Oh, I forgot to mention that just before beginning our snorkeling endeavor, as I sat in a swing chair and C played on the private Pumulani beach waiting for the captain and other passenger to arrive, I saw a lodge staff member approach C and tell her something. It looked like he was admonishing her and immediately afterwards she scampered up the stairs off the beach. I called out to the staff member, asking if anything was wrong, and he told me only that there was a crocodile hanging in the water just off the other side of the beach. I could have sworn someone had told me that the crocs and hippos, while possibly in the Lake, do not hang out near human settlements. Just a few days at Pumulani was, quite literally, blowing that theory right out of the water.

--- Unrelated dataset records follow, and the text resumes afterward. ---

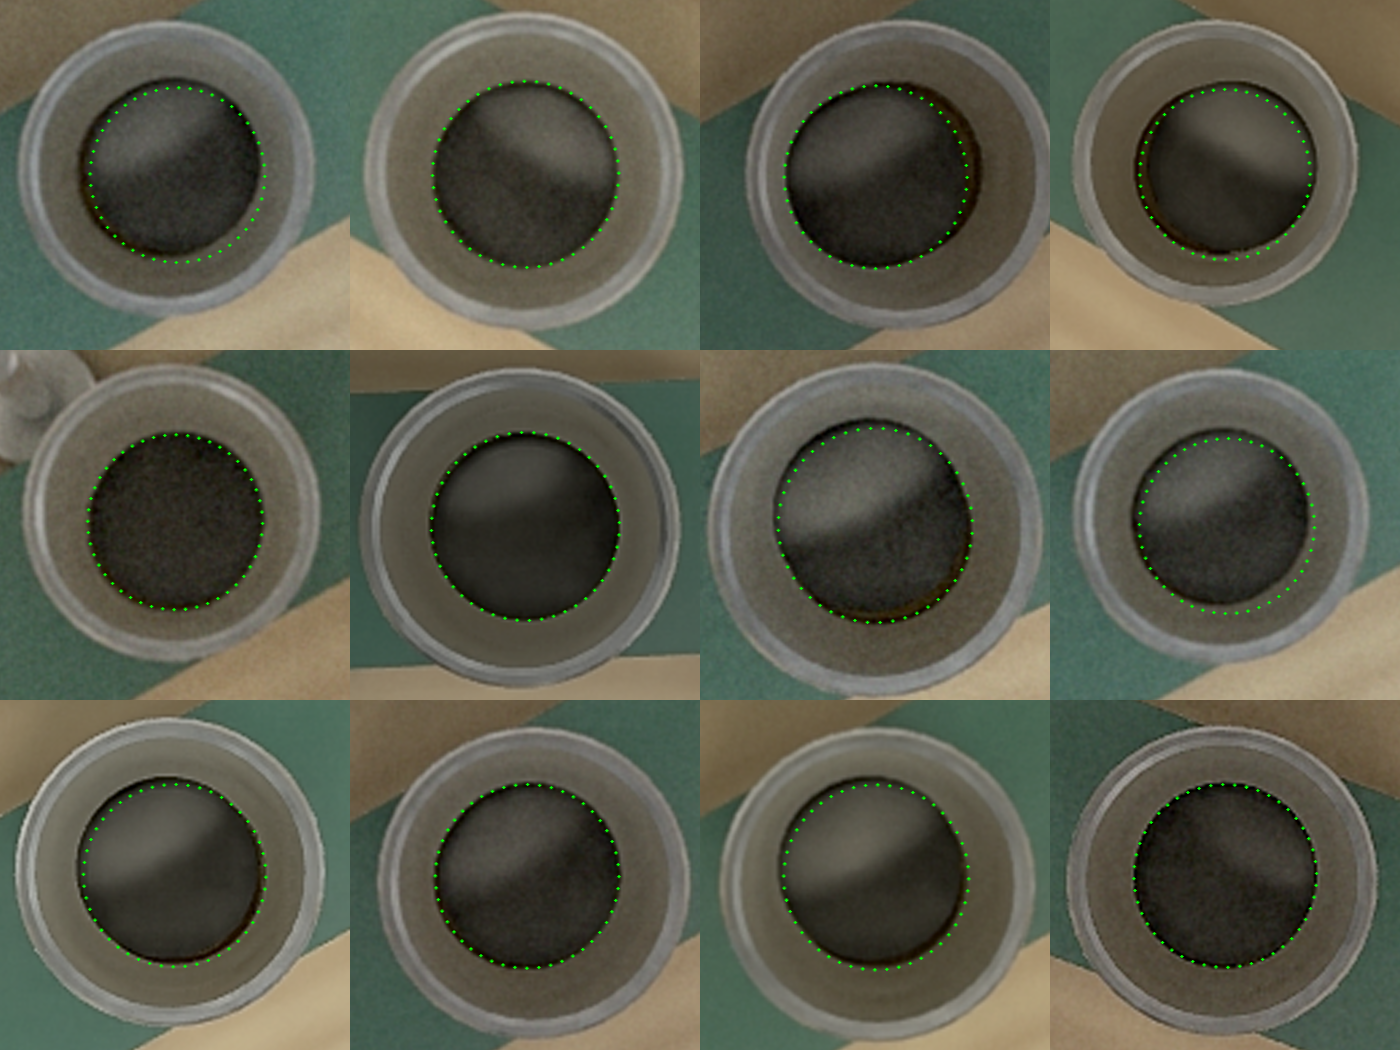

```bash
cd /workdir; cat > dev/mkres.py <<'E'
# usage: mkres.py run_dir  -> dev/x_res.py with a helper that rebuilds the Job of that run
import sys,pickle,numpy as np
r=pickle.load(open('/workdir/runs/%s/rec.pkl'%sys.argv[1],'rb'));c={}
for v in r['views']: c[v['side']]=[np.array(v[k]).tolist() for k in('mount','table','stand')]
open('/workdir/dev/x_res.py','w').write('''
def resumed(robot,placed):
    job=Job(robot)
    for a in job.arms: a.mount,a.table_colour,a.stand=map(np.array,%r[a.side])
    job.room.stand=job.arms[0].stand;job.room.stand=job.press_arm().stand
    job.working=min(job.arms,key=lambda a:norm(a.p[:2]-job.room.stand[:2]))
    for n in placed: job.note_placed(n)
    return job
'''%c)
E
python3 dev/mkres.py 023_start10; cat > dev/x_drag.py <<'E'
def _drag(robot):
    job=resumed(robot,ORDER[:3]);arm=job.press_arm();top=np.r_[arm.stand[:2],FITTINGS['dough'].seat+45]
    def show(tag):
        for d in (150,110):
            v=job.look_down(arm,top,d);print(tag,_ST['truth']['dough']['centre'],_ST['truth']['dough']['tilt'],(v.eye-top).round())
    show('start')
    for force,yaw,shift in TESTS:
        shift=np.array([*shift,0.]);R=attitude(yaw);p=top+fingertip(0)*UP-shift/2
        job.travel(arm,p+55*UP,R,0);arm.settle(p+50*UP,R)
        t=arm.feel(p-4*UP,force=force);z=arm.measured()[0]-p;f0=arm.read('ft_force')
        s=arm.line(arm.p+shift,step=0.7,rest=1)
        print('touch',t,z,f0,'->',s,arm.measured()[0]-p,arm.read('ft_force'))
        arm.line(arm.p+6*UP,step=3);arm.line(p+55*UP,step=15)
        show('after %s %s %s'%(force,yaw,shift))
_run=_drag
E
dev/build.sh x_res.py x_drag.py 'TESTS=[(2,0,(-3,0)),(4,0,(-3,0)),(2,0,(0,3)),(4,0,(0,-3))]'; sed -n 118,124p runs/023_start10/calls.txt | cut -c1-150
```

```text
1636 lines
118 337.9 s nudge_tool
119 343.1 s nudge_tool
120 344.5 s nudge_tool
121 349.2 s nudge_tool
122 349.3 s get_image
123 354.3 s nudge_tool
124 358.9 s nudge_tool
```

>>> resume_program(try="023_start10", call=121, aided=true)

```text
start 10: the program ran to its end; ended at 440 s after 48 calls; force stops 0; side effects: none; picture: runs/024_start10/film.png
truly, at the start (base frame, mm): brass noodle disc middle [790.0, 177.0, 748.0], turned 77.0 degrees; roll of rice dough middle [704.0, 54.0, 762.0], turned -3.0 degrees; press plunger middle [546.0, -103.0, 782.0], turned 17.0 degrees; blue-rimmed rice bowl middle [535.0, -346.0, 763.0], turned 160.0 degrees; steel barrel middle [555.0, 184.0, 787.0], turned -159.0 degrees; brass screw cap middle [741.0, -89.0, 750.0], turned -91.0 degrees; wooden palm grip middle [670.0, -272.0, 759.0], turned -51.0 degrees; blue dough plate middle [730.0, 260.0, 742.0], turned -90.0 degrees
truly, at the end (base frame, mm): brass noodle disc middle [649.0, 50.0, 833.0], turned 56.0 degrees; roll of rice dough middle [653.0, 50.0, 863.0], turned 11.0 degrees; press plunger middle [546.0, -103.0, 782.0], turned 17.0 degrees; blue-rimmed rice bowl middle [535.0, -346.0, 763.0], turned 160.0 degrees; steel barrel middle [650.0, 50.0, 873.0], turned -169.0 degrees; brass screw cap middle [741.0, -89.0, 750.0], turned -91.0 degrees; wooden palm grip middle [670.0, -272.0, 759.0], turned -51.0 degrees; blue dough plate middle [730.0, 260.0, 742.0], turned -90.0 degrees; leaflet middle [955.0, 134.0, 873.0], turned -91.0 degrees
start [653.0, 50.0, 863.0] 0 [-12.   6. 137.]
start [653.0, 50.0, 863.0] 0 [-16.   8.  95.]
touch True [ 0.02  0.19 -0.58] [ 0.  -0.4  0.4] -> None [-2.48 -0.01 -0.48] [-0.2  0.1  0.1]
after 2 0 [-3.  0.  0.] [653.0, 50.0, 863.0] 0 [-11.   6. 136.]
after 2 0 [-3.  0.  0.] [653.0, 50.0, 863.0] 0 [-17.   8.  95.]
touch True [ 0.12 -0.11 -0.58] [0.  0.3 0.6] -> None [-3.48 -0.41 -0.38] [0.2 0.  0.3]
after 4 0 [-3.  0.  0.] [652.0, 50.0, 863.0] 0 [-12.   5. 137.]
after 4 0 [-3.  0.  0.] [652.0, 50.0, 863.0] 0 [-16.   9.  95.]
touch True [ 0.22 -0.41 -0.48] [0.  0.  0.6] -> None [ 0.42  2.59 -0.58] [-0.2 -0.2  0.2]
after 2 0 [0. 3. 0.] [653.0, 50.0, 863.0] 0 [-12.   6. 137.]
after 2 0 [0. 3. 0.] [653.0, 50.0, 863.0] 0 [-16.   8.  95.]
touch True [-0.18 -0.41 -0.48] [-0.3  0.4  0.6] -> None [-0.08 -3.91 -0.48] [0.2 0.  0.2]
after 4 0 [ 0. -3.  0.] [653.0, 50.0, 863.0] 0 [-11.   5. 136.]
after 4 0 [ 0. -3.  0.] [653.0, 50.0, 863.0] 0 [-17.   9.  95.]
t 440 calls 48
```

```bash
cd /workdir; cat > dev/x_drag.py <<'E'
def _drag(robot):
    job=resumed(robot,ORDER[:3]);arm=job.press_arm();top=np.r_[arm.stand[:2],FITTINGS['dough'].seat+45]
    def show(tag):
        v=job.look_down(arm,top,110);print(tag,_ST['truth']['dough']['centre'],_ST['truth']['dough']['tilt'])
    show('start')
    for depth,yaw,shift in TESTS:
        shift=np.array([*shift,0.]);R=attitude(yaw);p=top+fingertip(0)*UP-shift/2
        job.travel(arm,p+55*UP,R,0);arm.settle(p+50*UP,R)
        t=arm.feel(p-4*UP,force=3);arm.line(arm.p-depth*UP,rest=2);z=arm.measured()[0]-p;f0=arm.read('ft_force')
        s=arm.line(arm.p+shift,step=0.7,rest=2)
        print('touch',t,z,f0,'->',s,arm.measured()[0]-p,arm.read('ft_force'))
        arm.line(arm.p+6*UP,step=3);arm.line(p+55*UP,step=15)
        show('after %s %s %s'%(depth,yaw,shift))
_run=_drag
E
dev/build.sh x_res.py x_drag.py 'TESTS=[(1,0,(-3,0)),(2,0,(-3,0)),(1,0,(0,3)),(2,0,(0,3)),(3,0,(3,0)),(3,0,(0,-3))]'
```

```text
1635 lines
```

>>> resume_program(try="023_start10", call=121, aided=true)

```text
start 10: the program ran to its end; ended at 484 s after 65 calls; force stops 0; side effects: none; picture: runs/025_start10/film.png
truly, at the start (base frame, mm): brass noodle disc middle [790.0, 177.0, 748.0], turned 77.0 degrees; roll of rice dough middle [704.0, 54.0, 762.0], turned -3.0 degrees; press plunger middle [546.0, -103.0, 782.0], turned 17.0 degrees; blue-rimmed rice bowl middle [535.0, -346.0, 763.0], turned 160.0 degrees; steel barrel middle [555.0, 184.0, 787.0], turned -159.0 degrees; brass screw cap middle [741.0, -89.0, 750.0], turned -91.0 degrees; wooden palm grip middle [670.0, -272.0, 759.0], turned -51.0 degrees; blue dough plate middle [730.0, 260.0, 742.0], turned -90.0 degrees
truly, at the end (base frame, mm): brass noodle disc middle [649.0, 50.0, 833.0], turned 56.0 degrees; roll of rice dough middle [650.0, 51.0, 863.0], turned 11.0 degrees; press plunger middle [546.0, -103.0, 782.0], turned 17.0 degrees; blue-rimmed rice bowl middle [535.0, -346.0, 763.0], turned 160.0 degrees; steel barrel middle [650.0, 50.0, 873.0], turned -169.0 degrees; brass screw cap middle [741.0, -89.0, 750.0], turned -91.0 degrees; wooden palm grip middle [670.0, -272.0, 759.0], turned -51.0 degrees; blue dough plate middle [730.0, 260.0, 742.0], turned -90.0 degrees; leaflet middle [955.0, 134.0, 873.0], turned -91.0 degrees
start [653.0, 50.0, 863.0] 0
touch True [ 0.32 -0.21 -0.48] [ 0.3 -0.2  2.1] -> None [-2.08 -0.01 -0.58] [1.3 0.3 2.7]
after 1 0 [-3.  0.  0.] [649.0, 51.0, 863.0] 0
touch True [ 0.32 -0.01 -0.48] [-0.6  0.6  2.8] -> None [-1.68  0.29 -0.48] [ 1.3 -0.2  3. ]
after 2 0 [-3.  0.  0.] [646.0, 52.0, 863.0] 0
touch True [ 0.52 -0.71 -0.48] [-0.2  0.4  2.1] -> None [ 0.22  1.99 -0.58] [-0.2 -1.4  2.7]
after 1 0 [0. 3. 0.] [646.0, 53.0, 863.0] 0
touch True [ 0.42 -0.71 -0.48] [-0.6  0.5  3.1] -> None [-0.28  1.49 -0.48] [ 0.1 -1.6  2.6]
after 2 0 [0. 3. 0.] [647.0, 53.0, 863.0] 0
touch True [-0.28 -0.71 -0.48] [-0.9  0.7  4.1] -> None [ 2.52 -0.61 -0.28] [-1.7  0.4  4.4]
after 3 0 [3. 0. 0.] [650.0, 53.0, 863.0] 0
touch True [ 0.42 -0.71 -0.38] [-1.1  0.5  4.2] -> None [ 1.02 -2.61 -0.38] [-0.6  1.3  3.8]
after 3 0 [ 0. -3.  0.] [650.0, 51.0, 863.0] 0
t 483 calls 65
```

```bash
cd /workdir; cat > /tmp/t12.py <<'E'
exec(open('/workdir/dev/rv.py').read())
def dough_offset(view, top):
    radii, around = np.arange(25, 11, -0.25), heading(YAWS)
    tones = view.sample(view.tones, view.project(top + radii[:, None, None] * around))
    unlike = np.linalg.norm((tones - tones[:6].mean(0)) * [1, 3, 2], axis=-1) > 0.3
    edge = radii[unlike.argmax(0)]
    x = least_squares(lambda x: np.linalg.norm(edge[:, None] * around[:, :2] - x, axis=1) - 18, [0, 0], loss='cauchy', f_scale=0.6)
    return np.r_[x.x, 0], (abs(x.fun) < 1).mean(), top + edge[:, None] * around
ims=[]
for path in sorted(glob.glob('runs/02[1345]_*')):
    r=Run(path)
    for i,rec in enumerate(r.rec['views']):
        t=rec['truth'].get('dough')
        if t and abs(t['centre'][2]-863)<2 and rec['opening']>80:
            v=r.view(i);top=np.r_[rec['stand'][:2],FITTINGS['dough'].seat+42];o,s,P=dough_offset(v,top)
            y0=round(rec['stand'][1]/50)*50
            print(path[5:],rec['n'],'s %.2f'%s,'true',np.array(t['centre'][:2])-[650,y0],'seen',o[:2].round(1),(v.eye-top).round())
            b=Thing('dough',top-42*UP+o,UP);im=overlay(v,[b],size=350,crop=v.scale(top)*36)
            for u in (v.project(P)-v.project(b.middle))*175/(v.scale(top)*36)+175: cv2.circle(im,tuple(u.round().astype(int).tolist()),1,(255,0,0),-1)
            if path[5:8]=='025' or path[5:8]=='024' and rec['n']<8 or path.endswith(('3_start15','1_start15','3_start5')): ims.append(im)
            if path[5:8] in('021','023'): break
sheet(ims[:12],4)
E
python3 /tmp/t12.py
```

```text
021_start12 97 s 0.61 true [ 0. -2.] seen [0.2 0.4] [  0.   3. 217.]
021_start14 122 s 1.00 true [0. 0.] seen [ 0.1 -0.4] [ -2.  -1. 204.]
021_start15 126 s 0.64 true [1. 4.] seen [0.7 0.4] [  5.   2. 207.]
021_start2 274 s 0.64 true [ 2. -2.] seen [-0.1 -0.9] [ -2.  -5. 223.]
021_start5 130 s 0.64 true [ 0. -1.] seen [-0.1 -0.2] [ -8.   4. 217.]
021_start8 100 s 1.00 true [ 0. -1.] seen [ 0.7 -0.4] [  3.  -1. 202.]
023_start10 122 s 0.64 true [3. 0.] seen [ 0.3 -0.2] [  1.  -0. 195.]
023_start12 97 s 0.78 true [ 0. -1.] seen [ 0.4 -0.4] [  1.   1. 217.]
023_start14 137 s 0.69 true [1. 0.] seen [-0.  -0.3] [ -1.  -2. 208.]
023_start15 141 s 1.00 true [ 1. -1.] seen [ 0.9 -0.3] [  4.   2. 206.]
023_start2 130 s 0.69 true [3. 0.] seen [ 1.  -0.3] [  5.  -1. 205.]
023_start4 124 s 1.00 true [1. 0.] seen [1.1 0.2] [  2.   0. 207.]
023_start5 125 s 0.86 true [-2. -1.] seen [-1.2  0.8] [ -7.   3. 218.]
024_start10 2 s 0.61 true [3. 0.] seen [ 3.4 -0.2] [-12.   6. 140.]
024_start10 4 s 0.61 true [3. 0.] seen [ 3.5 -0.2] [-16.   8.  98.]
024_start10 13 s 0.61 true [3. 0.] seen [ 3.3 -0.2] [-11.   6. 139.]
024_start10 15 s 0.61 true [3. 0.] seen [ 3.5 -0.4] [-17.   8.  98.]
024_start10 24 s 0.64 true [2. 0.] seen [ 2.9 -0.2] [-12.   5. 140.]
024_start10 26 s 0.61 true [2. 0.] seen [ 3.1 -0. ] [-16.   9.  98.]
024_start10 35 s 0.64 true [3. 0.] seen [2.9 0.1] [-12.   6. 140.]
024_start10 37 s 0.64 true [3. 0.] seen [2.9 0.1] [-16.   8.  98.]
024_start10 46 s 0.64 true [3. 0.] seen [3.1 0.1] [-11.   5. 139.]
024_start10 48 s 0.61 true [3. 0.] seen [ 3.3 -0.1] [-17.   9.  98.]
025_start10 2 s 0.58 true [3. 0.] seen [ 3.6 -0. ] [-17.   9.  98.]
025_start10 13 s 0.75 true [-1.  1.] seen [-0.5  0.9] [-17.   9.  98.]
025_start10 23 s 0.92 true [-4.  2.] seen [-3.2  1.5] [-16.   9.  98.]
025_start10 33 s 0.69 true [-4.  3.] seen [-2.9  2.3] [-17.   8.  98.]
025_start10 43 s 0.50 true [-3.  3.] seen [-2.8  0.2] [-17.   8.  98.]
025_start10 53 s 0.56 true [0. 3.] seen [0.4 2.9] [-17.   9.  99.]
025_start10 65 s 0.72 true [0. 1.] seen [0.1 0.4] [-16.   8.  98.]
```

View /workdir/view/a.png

For our last afternoon C enjoyed some more pool time; I enjoyed more time reading by the pool. After another nice dinner we turned in, and slept like babies. The next morning we did not want to leave. It was not only the beauty of the location and the hospitality, but the people we met there. On the final morning, all the guests were hugging one another and wishing each other well. Pumulani is an extraordinary place that attracts extraordinary people. There was the Danish doctor, now living in Sweden, who was in Malawi to look into possible work in the health sector. He had also spent summers in Malawi as a teenager with his father, who worked for the Carlsberg factory in Blantyre. He and his effortlessly beautiful wife, also a doctor, were very friendly and kind. There was also the Brazilian-Austrian man with his Austrian-Swiss partner. The former had come to Africa some ten years ago for a short internship and had stayed five years. Finally, there was Garth, one of the managers, an amazing individual whose kindness and zest for life are so apparent. If you visit while he is there ask him to share just one of his extraordinary life vignettes.
The visit to Pumulani was just what C and I needed. As we prepared to depart I felt an overwhelming sense of gratitude. I am so thankful for the opportunity to live and work in this country, to have been able to visit a place of such beauty, to have crossed paths, even briefly, with the other people at the lodge, and to have had this time to spend with my wonderful daughter.
And that neither the hippo nor the croc nor that giant spider got us.